L’œil du vieux Fomine le dénicha dans son coin.
    – Et toi Sam, cria Fomine, dis-le, si tu es contre !
si tu fais des réserves ! Nous sommes enfermés, nous sommes enchaînés, nous
ne sommes rien, mais nous votons la terreur. Pour ou contre ?
    Sam répondit sourdement,
    – Pour.
    Et se leva, nous adressant des yeux son adieu. Markus
serrait furtivement des mains en murmurant : « Quelle chance ! »

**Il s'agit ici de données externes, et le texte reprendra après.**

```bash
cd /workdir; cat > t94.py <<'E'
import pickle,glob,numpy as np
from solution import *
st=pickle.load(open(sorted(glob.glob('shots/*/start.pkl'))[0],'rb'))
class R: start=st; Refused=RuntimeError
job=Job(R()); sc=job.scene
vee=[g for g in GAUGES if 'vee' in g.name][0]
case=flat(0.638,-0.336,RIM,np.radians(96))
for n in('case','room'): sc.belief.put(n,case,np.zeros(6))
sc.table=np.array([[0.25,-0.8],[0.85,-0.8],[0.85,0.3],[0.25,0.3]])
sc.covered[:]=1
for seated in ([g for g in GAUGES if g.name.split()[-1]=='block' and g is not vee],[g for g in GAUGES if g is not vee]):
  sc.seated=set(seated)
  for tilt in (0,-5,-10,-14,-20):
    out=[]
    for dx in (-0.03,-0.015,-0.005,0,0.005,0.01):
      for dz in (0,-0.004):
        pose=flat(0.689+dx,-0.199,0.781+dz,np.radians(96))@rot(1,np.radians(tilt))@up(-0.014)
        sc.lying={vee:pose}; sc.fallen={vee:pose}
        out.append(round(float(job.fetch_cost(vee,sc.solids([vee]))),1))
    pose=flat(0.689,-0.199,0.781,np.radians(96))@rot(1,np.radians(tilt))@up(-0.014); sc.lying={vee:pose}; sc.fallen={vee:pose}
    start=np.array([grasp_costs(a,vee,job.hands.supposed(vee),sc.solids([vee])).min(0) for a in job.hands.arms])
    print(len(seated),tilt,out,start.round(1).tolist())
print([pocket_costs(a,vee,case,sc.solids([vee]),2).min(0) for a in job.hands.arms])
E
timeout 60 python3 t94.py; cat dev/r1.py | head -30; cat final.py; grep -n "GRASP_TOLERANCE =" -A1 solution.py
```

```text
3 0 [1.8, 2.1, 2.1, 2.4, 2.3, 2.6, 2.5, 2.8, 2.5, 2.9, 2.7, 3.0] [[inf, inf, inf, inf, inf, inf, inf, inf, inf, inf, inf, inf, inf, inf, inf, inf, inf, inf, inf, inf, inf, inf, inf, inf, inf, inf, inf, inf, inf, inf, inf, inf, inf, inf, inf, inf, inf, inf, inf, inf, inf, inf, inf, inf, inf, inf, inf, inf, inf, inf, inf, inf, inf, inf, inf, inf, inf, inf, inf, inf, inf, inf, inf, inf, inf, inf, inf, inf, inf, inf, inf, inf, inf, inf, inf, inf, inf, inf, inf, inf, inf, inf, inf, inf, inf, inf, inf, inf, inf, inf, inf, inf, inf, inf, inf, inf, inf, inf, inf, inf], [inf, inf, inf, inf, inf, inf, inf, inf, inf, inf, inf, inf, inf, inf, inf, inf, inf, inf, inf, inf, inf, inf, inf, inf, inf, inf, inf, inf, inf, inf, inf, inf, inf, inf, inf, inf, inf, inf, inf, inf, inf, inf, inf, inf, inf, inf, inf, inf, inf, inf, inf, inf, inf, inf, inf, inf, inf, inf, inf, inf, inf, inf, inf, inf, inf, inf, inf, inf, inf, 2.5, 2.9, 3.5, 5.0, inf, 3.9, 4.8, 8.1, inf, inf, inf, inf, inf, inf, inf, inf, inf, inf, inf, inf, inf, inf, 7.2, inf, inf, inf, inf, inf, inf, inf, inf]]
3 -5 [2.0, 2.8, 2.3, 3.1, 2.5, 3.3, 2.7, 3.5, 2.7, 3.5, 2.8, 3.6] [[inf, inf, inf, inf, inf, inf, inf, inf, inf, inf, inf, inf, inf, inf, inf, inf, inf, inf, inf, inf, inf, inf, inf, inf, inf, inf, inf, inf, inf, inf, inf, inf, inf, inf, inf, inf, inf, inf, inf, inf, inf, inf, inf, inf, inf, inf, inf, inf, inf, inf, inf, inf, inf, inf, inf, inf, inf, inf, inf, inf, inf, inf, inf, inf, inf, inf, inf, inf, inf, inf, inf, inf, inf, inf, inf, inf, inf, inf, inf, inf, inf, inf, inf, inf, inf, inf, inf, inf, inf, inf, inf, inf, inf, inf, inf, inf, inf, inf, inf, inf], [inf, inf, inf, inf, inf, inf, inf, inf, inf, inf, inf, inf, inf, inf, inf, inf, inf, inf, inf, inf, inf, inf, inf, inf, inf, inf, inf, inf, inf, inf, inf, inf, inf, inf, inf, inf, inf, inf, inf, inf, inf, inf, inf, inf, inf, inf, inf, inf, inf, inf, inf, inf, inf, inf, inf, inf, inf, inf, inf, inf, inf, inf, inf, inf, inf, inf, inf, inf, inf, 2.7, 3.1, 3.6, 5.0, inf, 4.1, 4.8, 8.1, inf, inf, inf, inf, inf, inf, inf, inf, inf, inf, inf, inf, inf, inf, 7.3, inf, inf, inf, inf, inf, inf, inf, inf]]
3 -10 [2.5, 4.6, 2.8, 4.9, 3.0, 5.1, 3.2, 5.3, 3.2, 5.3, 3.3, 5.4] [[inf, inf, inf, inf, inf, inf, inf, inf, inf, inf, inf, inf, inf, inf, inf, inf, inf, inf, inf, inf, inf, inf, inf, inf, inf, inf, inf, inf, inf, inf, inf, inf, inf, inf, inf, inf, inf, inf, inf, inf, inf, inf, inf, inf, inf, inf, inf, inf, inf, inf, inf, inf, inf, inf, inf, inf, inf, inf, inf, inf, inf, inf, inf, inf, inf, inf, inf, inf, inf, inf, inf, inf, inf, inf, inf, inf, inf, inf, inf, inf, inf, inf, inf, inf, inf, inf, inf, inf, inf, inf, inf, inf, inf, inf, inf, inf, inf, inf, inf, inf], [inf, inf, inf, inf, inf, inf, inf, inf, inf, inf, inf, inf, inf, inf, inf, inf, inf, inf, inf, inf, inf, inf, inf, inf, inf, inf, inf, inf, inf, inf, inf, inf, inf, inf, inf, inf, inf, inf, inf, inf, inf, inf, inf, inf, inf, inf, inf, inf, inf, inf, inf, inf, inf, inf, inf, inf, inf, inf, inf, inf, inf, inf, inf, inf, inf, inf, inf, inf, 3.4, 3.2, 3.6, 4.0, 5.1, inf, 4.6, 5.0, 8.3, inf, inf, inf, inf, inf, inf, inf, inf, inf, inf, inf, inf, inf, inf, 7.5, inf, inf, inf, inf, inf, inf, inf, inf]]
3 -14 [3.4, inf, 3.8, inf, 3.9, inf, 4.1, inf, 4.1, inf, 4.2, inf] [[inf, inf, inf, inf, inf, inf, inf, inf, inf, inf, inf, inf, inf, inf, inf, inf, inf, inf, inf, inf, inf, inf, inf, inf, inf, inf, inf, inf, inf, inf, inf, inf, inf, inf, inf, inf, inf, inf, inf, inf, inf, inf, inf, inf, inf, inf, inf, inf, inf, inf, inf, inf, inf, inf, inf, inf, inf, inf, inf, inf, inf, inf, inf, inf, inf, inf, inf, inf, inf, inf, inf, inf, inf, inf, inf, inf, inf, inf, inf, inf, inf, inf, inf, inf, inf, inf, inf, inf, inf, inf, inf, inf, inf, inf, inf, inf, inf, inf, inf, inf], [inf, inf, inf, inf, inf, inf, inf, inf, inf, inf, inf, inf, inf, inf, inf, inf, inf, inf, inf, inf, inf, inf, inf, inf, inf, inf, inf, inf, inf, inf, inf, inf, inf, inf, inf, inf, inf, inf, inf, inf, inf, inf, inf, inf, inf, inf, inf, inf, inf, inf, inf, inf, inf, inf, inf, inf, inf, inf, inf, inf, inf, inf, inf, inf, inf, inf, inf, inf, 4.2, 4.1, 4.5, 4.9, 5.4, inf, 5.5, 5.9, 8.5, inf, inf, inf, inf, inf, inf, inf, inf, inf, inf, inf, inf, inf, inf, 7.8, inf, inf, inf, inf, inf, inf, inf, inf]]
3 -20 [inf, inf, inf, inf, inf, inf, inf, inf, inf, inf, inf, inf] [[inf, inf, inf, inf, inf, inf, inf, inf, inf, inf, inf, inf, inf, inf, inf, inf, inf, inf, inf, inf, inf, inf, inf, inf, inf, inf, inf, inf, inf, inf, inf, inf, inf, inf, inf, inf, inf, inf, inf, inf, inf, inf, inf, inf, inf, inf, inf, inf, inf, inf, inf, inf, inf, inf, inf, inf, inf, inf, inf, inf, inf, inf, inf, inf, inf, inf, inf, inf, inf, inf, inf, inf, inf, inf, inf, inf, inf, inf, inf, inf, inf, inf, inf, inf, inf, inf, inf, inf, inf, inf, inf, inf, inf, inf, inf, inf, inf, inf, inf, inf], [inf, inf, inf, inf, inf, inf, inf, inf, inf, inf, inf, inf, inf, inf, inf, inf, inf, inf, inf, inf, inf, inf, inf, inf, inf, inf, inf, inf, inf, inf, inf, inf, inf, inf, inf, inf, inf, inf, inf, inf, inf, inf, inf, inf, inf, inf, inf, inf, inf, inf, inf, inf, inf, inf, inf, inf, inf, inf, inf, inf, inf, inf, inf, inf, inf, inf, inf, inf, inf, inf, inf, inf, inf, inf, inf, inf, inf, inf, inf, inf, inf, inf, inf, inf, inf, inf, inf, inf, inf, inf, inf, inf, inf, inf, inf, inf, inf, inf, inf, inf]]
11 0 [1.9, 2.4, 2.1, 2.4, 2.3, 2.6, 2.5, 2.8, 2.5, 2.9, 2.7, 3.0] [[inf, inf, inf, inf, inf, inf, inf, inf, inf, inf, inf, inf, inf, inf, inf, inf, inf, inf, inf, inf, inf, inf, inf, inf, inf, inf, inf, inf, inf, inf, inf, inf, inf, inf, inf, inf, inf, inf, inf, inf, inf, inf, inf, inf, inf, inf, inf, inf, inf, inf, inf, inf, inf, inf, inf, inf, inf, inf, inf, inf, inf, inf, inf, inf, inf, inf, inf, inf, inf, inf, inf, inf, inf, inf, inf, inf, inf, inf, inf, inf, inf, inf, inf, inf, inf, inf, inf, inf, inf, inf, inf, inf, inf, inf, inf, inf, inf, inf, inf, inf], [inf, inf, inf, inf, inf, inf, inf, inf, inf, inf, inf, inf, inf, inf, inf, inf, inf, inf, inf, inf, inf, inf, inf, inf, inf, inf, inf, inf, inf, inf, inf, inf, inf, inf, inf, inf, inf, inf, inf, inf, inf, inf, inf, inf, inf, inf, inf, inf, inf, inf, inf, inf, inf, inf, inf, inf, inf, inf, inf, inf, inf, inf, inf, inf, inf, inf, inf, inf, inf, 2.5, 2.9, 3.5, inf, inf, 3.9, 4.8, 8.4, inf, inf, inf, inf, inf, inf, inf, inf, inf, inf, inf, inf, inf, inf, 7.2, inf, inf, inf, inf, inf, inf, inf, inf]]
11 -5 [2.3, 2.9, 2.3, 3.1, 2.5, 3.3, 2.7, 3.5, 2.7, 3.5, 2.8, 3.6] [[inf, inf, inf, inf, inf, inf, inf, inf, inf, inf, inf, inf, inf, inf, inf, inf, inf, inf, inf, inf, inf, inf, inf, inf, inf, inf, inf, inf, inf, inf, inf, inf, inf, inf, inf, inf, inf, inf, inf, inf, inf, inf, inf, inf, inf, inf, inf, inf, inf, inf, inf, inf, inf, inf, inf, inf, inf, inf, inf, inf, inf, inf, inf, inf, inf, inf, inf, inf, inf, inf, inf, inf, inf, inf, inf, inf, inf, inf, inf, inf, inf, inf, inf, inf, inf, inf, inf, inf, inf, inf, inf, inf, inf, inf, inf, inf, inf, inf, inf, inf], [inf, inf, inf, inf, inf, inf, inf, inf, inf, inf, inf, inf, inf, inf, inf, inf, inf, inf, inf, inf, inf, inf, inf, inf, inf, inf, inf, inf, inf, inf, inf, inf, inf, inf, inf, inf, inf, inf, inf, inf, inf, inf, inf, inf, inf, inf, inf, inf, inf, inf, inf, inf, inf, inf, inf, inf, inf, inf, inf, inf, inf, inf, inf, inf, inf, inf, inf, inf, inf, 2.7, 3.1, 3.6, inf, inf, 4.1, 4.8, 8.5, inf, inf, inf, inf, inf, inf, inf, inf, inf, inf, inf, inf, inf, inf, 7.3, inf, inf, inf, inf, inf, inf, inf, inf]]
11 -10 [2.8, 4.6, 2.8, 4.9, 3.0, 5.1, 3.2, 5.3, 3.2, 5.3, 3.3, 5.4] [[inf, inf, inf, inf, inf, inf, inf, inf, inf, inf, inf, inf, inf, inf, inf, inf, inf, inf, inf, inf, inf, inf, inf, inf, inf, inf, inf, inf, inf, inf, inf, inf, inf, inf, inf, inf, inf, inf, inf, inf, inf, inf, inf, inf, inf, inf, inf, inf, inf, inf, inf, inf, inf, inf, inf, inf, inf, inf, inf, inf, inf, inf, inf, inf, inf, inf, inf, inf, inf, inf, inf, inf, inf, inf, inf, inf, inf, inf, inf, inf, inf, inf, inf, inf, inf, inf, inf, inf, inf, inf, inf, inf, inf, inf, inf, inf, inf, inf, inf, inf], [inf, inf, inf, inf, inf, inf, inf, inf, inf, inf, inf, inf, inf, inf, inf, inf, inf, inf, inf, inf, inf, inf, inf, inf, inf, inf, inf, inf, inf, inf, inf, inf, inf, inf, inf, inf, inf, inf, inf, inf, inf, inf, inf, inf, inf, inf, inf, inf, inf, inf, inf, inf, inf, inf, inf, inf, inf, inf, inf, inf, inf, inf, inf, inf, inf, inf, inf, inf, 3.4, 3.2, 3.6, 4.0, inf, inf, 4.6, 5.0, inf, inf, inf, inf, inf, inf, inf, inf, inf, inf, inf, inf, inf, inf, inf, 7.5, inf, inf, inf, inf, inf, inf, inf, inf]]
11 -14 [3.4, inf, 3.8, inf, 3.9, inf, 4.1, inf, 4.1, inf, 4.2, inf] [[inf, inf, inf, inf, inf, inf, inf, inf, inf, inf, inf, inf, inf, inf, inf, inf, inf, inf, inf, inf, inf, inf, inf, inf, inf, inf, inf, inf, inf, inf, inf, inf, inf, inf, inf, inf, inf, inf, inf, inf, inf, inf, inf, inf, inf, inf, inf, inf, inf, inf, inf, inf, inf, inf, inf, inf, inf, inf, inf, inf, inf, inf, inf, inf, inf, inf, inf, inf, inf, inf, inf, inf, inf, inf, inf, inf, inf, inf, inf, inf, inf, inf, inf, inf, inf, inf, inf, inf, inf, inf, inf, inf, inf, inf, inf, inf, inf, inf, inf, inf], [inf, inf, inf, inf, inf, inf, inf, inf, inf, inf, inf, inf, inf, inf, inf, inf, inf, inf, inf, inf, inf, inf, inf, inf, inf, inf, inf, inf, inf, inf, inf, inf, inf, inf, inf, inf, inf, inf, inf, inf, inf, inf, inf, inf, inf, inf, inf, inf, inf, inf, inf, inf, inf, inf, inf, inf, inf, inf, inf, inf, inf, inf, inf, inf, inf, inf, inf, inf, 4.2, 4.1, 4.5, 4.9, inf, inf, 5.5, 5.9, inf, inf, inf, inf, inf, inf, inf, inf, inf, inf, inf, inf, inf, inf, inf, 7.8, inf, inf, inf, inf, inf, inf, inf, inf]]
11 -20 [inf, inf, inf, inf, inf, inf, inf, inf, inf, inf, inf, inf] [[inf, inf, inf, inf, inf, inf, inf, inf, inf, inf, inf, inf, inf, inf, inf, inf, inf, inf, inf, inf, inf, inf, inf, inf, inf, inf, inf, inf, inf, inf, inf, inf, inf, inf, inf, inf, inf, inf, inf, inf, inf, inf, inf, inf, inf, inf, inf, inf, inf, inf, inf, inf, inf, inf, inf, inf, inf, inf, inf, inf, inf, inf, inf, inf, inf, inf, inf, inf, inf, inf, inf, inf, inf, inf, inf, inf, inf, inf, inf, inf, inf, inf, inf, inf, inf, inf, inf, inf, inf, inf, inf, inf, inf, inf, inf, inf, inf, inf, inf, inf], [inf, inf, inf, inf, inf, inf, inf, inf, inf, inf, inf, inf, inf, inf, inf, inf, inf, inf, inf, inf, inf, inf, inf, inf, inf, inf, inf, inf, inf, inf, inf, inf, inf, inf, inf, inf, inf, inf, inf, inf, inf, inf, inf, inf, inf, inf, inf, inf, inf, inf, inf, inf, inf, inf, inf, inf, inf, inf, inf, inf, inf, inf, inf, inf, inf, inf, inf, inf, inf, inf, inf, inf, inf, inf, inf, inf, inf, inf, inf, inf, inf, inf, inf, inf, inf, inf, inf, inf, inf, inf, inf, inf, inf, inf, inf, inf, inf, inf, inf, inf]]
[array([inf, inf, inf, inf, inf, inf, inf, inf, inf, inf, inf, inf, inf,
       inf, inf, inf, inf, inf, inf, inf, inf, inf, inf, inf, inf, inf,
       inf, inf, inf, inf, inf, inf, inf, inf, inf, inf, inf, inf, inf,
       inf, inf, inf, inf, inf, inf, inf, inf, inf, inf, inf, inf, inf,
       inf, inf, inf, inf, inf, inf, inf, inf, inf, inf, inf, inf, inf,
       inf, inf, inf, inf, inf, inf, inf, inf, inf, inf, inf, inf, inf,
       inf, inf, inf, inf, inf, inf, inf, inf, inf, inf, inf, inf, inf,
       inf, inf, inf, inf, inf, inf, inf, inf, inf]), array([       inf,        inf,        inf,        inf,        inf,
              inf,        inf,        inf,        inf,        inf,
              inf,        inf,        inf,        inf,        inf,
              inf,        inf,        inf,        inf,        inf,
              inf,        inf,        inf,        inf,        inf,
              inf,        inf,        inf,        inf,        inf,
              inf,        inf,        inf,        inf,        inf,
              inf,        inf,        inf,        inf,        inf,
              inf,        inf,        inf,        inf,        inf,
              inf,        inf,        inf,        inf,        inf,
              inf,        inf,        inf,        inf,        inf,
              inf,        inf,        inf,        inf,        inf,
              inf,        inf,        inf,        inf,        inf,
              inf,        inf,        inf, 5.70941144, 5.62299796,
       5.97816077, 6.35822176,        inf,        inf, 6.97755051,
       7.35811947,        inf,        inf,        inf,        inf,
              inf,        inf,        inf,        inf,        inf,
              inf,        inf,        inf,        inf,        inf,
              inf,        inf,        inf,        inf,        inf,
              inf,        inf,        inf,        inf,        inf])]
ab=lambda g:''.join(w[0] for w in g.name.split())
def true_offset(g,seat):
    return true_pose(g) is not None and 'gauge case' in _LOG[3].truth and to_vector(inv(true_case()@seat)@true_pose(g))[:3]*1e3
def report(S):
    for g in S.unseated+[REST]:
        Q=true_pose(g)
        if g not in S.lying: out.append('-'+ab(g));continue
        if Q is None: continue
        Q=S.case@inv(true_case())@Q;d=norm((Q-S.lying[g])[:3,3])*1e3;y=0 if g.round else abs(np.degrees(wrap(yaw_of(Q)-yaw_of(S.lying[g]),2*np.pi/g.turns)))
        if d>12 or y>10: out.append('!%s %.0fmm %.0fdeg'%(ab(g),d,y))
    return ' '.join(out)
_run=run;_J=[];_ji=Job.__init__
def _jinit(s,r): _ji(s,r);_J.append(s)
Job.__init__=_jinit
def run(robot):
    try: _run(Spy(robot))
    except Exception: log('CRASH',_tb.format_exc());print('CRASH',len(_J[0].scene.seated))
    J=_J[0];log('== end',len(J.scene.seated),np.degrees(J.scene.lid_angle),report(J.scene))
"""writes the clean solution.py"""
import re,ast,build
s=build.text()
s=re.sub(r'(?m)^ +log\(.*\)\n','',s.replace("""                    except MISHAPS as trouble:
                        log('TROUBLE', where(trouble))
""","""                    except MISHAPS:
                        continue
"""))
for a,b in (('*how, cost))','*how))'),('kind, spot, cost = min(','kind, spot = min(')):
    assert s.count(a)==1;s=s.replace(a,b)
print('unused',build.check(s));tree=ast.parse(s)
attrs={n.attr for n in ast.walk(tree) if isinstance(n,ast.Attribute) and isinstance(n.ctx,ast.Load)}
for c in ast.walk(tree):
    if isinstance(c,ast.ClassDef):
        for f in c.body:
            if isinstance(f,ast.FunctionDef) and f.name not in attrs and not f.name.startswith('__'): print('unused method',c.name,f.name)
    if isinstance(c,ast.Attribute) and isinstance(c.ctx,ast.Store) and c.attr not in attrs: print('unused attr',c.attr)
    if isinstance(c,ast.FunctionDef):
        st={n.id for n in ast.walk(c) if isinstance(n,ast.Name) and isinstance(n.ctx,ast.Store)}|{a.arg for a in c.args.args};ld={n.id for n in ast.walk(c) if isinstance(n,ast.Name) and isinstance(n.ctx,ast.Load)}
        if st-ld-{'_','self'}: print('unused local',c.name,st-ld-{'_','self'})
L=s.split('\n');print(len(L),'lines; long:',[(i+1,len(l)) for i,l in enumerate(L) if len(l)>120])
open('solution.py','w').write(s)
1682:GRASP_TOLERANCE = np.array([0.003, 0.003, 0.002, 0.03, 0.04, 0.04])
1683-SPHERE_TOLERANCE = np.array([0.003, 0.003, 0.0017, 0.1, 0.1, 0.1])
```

Ils s’esquivèrent, suivis de Sonnenschein désigné à cause de son aspect
inoffensif pour les aider au dernier moment. Nous prolongeâmes la réunion. Le
soir était tombé très vite, sous les nuages crevés. Les langues de flamme des
bougies montèrent devant le vieux Fomine, firent danser autour de nous des
ombres énormes, tirèrent de l’obscurité des mains et des faces empreintes d’une
violence figée. Et l’on chanta l’ Adieu aux Morts, comme dans les
funérailles révolutionnaires de Russie. Cette lamentation puissante, transformant
une douleur virile en affirmation grave, dégageant un acte de foi de l’adieu et
un serment du sanglot, souleva les âmes de trente hommes dont quelques-uns
étaient médiocres et les deux tiers pareils à la plupart des hommes. Ils
étaient tous sincères. Ils chantaient : «  Notre chemin est pareil
au tien, comme toi, les bagnes nous tueront… » quand un coup de fusil
déchira l’averse, la nuit, notre chant, étendit tout à coup sur nous un silence
glacial où l’on n’entendit plus que la pluie, le hurlement très lointain d’un
dogue, puis une voix véhémente :
    – Halte-là !
    Et le silence éclata de nouveau en détonations claquantes
jetées en tous sens, qui faisaient sauter les cœurs dans les poitrines, convulsaient
des cris inexprimés dans les gorges, rendaient les fronts creux et sonores
comme des cloches battues à toute volée. Et le silence retomba instantanément
sur le tambourinement léger de l’averse. Les langues de feu des bougies n’avaient
pas bougé. Elles éclairaient crûment trois têtes immobiles, singulièrement
inexpressives : Fomine, Gregor, massif, le menton lourd appuyé sur des
mains redoutables et propres, Krafft, épuisé, la bouche mince, les yeux
légèrement bridés… Une seconde chacun put se cramponner à l’idée folle que rien
ne s’était passé ; – mais un râle informe, pleur, gémissement d’assassiné,
nous jeta tous vers les fenêtres, les poings tendus, hurlant :
    – Assassins ! Assassins !
    Une lumière blanche auréolait notre geôle, dans la nuit. Les
rafales de l’averse y fouettaient le vide. Un groupe d’ombres s’évanouissaient
à la limite du champ visuel. Notre clameur inutile se perdit dans cette
blancheur et cette nuit, ce silence et ce vide.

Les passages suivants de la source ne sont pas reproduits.